One simple solution that comes to mind would be:
for i in MyList:
# Check if 'i' is the last element in the list
if i == MyList[-1]:
# Do something different for the last
else:
# Do something for all other elements
A second equally simple solution could be achieved by using a counter:
# Count the no. of elements in the list
ListLength = len(MyList)
# Initialize a counter
count = 0
for i in MyList:
# increment counter
count += 1
# Check if 'i' is the last element in the list
# by using the counter
if count == ListLength:
# Do something different for the last
else:
# Do something for all other elements
Just check if data is not the same as the last data in data_list (data_list[-1]).
for data in data_list:
code_that_is_done_for_every_element
if data != data_list[- 1]:
code_that_is_done_between_elements
So, this is definitely not the "shorter" version - and one might digress if "shortest" and "Pythonic" are actually compatible.
But if one needs this pattern often, just put the logic in to a
10-liner generator - and get any meta-data related to an element's
position directly on the for call. Another advantage here is that it will
work wit an arbitrary iterable, not only Sequences.
_sentinel = object()
def iter_check_last(iterable):
iterable = iter(iterable)
current_element = next(iterable, _sentinel)
while current_element is not _sentinel:
next_element = next(iterable, _sentinel)
yield (next_element is _sentinel, current_element)
current_element = next_element
In [107]: for is_last, el in iter_check_last(range(3)):
...: print(is_last, el)
...:
...:
False 0
False 1
True 2
This is an old question, and there's already lots of great responses, but I felt like this was pretty Pythonic:
def rev_enumerate(lst):
"""
Similar to enumerate(), but counts DOWN to the last element being the
zeroth, rather than counting UP from the first element being the zeroth.

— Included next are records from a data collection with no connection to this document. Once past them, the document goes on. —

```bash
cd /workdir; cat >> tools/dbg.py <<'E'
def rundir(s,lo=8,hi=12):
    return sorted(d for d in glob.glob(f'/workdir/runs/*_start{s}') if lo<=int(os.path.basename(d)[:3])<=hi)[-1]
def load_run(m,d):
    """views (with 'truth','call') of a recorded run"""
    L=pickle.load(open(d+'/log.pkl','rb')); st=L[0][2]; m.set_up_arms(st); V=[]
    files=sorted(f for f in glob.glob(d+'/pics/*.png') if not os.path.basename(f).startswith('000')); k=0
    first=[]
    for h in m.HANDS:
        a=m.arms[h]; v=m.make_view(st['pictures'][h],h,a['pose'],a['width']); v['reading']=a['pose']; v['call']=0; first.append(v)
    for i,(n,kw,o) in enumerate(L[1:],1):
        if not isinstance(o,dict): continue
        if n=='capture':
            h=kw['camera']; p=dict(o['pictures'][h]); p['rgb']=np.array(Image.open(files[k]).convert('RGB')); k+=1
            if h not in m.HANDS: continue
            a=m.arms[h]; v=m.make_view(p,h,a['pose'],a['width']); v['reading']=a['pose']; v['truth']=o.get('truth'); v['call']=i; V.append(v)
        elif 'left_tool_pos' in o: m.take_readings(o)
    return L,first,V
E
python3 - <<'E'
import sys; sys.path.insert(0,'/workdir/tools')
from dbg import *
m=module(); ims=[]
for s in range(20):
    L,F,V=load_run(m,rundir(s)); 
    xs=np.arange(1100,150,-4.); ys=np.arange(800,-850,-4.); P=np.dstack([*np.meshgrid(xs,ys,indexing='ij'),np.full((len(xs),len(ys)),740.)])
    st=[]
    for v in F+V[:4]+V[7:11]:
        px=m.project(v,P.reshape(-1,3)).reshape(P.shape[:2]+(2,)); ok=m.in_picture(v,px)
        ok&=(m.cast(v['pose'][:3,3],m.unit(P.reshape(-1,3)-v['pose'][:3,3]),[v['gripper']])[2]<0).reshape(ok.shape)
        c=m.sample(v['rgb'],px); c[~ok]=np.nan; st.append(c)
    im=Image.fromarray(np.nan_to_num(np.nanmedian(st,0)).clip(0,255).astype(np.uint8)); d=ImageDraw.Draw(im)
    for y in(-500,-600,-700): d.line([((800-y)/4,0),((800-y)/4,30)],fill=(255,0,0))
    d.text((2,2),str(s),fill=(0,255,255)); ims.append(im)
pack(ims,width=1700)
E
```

Since the length has to be determined up-front, this is not suitable for
open-ended iterators.
Parameters
----------
lst : Iterable
An iterable with a length (list, tuple, dict, set).
Yields
------
tuple
A tuple with the reverse cardinal number of the element, followed by
the element of the iterable.
"""
length = len(lst) - 1
for i, element in enumerate(lst):
yield length - i, element
Used like this:
for num_remaining, item in rev_enumerate(['a', 'b', 'c']):
if not num_remaining:
print(f'This is the last item in the list: {item}')
Or perhaps you'd like to do the opposite:
for num_remaining, item in rev_enumerate(['a', 'b', 'c']):
if num_remaining:
print(f'This is NOT the last item in the list: {item}')
Or, just to know how many remain as you go...
for num_remaining, item in rev_enumerate(['a', 'b', 'c']):
print(f'After {item}, there are {num_remaining} items.')
I think the versatility and familiarity with the existing enumerate makes it most Pythonic.
Caveat, unlike enumerate(), rev_enumerate() requires that the input implement __len__, but this includes lists, tuples, dicts and sets just fine.